Constant Omari, le deuxième vice-président de l’institution vient sur RFI pour avocasser en faveur de son gaffeur de président et il s’emmêle les pinceaux, confondant la Maïeutique et l’ironie de Socrate, qui sont deux méthodes différentes, il confirme que rien n’a été fait pour déposséder le Cameroun de sa CAN et il reste flou et évasif sur le cas des deux larrons suivants : la Côte d’Ivoire et la Guinée. On a entendu les réactions de Paul Biya et de Alassane Ouattara, pas encore de Alpha Condé, président de l’UA et bien sur les talons venant des « Grandes vacances », or un tir groupé marque la détermination. Ce qui était en train de se mijoter au sein de CAF est grave. On comprend que ce soit un francophone qui se fasse avocaillon pour avocasse en faveur d’un Ahmad-Ahmad provocateur, enquiquineur et espiègle souhait, en plus, un petit peu impulsif.

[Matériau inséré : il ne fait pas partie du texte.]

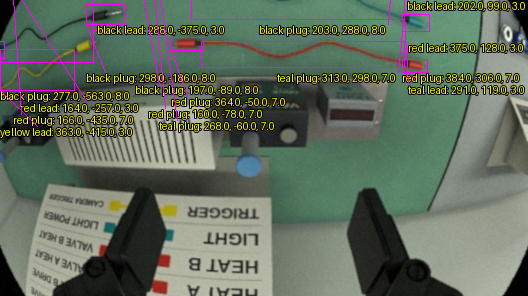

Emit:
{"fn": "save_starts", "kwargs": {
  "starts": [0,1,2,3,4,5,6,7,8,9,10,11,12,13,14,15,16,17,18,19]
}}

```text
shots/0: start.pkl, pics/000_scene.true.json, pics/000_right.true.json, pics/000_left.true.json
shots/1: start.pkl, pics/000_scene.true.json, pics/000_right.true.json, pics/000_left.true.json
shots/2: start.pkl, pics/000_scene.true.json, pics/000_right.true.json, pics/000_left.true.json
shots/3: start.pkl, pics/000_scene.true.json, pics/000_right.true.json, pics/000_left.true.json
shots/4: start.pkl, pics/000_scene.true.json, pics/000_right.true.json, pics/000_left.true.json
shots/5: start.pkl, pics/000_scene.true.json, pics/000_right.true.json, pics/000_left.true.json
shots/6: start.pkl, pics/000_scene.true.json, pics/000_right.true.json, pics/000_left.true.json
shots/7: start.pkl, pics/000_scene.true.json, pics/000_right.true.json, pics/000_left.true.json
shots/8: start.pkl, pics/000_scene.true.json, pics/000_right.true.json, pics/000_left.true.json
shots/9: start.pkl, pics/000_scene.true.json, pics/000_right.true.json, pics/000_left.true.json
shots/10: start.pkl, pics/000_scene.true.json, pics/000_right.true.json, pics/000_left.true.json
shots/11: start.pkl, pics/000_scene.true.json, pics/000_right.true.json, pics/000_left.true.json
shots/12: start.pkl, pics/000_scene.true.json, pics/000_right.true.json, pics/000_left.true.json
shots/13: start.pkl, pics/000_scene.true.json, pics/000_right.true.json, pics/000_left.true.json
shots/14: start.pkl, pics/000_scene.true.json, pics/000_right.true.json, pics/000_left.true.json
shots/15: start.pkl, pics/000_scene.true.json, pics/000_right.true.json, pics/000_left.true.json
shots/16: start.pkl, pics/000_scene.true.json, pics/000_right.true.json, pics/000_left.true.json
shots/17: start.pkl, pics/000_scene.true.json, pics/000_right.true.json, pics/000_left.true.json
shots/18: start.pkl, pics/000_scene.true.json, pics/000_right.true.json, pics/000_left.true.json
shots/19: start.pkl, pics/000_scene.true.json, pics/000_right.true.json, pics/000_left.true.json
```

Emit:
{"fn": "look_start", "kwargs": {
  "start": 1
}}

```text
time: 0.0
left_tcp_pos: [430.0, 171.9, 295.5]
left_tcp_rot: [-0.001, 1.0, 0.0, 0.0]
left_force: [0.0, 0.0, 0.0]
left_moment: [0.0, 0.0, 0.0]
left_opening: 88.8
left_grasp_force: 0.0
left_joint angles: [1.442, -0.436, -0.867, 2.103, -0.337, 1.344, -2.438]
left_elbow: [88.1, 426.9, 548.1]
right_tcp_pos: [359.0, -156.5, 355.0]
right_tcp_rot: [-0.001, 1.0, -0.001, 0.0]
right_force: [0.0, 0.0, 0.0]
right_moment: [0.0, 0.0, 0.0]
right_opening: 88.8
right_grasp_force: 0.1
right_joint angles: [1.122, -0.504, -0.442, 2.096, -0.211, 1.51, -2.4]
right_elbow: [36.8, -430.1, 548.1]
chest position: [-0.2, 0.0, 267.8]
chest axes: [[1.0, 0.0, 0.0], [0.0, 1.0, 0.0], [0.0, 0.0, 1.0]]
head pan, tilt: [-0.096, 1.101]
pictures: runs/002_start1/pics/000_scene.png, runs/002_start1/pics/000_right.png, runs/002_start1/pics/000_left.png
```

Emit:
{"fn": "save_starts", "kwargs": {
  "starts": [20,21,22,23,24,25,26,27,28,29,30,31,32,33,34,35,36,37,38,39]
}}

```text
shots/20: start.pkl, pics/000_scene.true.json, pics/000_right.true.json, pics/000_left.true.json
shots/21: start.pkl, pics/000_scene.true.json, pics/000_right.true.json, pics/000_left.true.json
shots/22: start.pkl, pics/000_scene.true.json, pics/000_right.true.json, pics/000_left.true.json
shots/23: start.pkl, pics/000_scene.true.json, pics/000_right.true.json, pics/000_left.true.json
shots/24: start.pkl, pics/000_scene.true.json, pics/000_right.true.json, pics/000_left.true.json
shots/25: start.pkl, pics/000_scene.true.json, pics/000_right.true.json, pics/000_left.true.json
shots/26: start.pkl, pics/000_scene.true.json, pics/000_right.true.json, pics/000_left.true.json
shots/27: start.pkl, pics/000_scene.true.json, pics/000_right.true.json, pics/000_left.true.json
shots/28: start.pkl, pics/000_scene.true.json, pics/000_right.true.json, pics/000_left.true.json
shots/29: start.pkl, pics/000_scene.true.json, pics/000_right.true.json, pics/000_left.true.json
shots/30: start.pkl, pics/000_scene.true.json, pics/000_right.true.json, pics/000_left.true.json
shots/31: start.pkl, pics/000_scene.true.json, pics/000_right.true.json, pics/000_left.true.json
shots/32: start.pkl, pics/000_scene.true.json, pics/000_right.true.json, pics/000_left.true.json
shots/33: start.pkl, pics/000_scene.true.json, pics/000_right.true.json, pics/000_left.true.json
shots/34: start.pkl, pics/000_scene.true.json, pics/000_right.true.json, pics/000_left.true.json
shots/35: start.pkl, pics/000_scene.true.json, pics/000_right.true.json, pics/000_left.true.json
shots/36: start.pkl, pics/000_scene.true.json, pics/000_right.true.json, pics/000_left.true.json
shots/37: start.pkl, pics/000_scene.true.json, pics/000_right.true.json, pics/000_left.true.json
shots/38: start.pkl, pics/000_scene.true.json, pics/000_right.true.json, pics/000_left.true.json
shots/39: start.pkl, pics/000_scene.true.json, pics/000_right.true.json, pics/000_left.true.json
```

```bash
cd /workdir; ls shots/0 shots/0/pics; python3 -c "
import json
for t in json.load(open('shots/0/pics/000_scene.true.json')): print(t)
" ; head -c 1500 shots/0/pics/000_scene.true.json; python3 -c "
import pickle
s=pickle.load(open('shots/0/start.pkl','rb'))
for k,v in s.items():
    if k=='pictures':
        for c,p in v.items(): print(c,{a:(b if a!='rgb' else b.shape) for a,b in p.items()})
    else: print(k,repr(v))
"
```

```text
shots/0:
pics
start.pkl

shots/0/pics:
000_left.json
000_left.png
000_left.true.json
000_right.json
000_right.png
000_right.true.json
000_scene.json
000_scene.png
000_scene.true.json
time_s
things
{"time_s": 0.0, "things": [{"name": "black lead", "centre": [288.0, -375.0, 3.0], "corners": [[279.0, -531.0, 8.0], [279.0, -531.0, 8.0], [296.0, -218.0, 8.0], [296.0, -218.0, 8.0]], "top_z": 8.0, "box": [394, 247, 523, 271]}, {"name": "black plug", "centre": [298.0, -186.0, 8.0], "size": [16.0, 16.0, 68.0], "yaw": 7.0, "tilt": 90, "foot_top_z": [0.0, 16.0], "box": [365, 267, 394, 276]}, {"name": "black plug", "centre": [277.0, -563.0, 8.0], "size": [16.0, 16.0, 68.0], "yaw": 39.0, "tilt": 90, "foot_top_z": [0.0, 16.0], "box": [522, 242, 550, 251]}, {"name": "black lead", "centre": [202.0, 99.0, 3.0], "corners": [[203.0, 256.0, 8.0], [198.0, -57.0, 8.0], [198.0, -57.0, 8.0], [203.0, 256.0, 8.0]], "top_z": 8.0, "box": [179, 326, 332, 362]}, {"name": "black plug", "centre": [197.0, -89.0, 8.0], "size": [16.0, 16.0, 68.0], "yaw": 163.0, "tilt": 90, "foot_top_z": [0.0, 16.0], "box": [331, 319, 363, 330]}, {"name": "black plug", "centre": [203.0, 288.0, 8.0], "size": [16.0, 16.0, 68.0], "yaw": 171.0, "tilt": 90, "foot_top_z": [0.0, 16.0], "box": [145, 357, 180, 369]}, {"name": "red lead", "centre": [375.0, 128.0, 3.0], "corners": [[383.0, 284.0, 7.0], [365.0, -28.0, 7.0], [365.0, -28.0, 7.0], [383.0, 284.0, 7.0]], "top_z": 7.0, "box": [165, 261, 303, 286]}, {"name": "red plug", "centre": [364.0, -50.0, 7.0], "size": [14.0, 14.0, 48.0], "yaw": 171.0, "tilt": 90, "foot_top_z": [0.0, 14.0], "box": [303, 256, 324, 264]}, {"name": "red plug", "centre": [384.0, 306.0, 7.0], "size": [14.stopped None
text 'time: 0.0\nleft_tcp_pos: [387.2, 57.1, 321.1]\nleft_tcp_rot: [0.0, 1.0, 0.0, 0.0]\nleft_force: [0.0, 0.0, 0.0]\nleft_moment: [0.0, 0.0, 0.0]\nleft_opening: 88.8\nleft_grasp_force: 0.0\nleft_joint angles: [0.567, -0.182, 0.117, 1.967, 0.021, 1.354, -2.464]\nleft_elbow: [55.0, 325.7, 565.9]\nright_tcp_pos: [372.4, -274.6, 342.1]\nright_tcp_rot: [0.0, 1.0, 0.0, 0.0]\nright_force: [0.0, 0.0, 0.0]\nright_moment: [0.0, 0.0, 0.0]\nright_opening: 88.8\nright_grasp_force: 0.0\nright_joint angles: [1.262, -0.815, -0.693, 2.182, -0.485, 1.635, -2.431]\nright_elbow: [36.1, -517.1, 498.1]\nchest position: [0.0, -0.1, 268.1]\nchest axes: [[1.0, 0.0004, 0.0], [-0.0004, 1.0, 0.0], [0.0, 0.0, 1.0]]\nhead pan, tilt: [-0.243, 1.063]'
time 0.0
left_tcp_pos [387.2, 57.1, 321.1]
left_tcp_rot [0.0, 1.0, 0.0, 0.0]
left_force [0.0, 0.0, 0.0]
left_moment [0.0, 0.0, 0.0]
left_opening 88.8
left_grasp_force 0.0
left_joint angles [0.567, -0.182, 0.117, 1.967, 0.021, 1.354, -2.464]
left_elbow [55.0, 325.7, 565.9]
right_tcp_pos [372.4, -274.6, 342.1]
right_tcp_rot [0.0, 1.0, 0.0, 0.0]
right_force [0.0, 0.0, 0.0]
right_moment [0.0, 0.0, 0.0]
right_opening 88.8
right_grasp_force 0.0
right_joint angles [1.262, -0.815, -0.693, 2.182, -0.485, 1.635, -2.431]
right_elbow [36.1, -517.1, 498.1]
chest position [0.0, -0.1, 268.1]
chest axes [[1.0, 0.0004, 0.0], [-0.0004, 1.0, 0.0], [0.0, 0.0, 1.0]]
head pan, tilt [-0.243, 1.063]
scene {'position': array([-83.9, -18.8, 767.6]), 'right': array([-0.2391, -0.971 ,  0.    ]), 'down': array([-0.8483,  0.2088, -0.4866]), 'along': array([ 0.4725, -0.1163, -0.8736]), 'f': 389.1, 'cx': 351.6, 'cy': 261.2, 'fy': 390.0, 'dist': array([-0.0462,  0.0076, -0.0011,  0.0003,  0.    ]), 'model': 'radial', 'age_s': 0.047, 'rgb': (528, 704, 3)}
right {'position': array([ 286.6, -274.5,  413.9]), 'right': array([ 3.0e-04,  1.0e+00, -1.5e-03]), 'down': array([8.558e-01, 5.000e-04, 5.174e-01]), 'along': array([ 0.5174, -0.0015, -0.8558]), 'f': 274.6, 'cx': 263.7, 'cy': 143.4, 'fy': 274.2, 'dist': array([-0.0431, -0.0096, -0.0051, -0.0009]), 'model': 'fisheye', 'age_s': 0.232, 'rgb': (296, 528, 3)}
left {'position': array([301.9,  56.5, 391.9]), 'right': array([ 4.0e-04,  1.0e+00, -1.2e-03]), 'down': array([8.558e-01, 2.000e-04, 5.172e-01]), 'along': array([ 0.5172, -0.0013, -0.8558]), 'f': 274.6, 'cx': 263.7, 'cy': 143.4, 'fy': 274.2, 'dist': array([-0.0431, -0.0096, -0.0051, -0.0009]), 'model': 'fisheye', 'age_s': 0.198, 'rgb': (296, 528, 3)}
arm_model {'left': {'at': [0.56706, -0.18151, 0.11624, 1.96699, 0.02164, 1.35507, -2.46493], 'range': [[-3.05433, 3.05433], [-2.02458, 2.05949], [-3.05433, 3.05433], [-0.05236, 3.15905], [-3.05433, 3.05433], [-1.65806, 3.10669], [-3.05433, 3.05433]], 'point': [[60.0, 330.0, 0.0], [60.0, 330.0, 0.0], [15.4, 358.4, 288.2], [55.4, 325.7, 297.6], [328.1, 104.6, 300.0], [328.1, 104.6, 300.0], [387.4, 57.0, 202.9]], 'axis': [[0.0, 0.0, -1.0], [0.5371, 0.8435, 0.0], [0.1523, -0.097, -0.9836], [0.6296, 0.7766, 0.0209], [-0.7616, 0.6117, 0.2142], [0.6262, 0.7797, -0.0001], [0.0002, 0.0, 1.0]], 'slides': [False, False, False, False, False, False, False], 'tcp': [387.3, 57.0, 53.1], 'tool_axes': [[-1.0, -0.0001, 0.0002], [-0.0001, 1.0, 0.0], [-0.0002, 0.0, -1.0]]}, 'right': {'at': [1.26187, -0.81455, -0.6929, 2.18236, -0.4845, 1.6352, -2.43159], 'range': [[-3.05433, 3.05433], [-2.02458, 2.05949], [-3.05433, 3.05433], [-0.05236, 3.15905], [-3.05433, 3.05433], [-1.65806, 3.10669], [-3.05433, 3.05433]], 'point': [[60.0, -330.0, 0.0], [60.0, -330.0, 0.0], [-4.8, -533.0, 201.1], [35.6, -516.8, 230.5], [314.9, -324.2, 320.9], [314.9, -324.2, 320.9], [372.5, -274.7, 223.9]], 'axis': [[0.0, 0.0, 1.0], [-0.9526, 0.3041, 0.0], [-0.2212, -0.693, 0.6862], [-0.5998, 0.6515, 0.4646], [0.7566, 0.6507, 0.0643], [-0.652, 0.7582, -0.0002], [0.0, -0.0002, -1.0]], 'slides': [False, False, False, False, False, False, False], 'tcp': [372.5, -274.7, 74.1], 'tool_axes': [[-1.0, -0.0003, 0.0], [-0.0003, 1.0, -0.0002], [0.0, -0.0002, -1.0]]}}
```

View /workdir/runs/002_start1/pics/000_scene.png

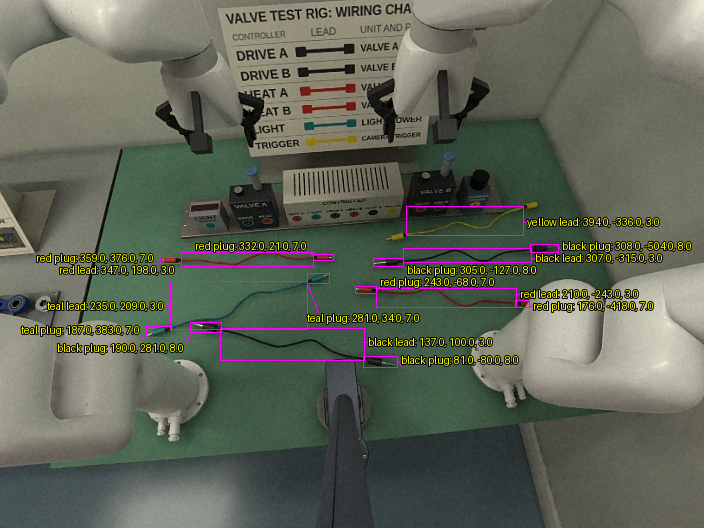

Tout est bien qui finit bien. Si le Cameroun organisera sa CAN, il n’y a aucune raison que la Côte d’Ivoire et la Guinée n’organiseront pas les leurs. La Polémique est éteinte. Pourquoi l’avoir déclenchée ?

Parlant de nous, au pays du oui et du non, les choses acceptées comme telles sont autrement plus contraignantes ? Omari a parlé de 20 caméras haute définition, mais est-ce au pays organisateur de remplir ces charges ? Le COCAN, il est toujours en couveuse ?

Rien ne sert de courir, comme le pauvre Cameroun, qui a le feu derrière, il faut partir à point. Six stades et des infrastructures supplémentaires dans tous les domaines.